Экзаменационная система Le Cordon Bleu кого угодно сведет с ума. Она состоит из множества оценок. Итоговый балл на 45 процентов складывается из результатов практических занятий (мои «без энтузиазма» нарезанные фрукты уже подпортили мне статистику), на 45 процентов — из финального практического экзамена и всего на 10 процентов — из теоретического. Неожиданно для себя я поняла, что поступила в школу, где больше всего ценятся ловкость рук, техника, внимательность и организованность, а не красноречие, везение и хорошая память, на которые я привыкла полагаться в адвокатской практике. Никто не знал, какое блюдо достанется ему на экзамене; это была чистая лотерея. Десерт предстояло воспроизвести по памяти, без тетрадок. Но сначала нужно было заполнить так называемый bon d’economat — «рецептурный бланк»: записать ингредиенты и их точный вес или количество, методы и техники приготовления, а также нарисовать схему блюда — в разрезе и вид сверху.

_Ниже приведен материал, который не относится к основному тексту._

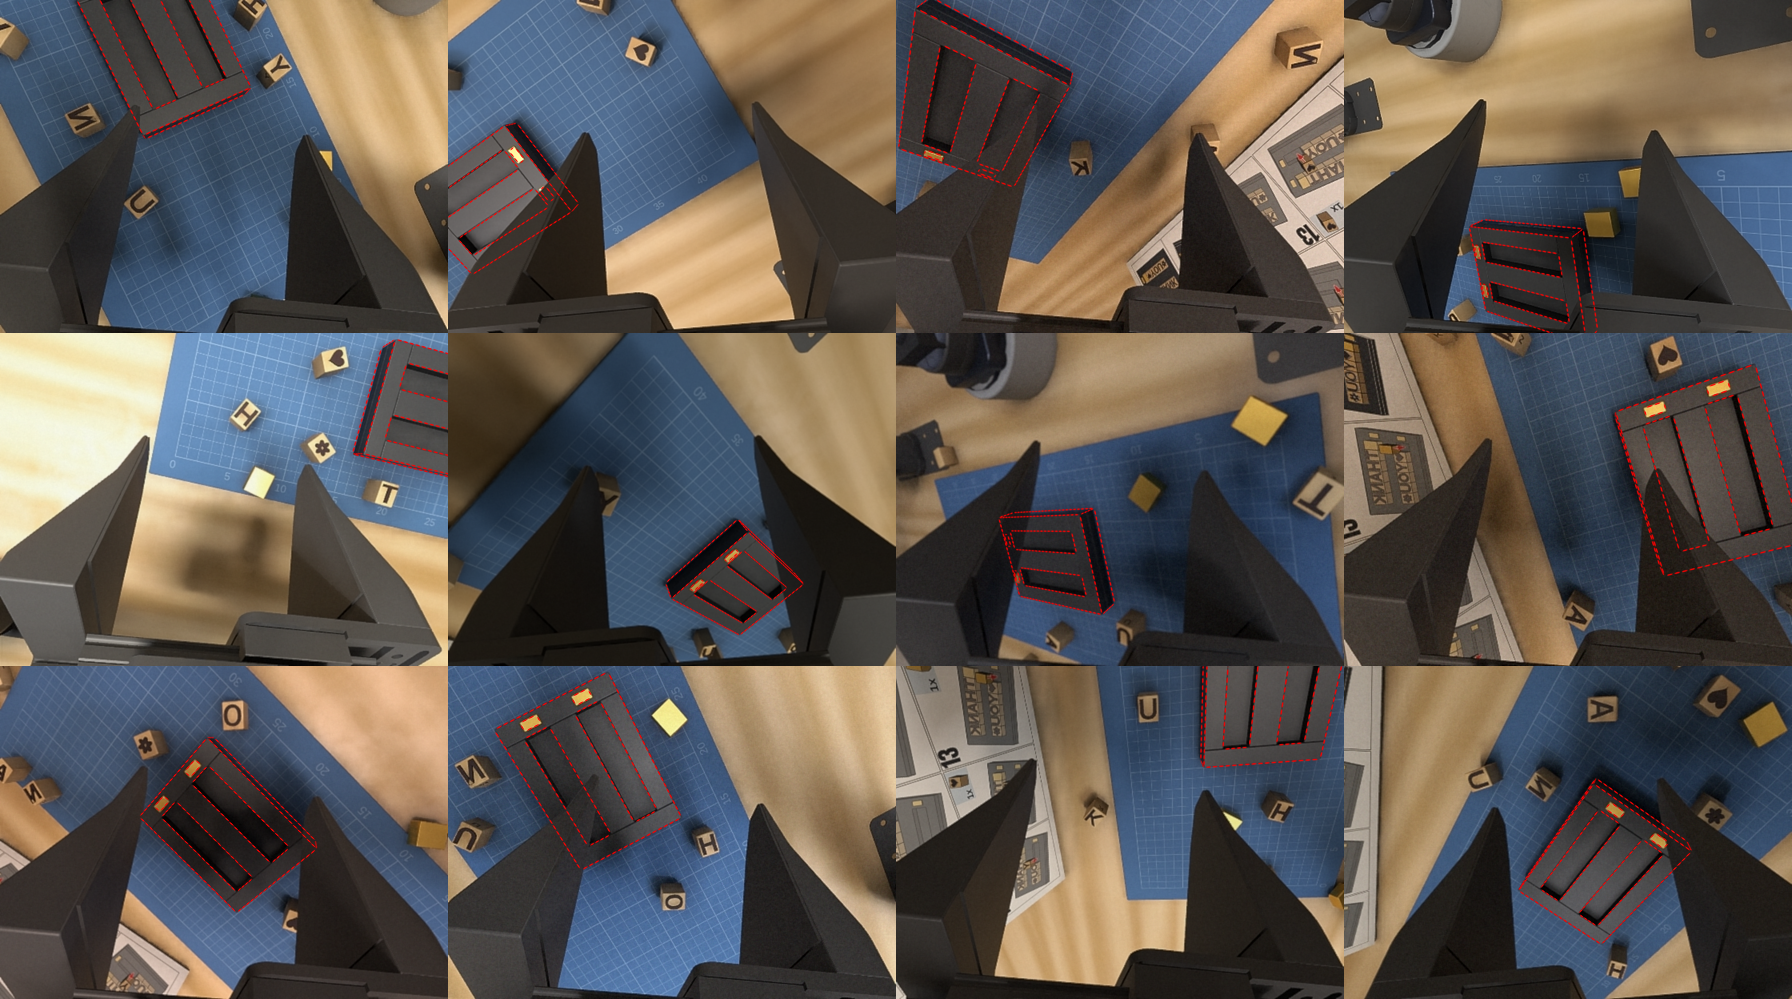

Каждое экзаменационное блюдо состояло минимум из трех отдельных элементов. Шеф Грэм по шагам продемонстрировал, как готовится лимонный торт. Сначала он сделал основу из песочного теста (несладкого, так как в начинке довольно много сахара). Он запек основу до золотисто-коричневого цвета под грузом пекарских бобов. Далее он приготовил начинку из лимонного крема и верхний слой — итальянскую меренгу. Меренгу следовало выкладывать на торт из кондитерского мешка с V-образной насадкой «Сент-Оноре» идеально ровным орнаментом «елочка». Затем шеф опалил меренгу горелкой и посыпал засахаренной лимонной цедрой, нарезанной тончайшими полосочками. Получился шедевр.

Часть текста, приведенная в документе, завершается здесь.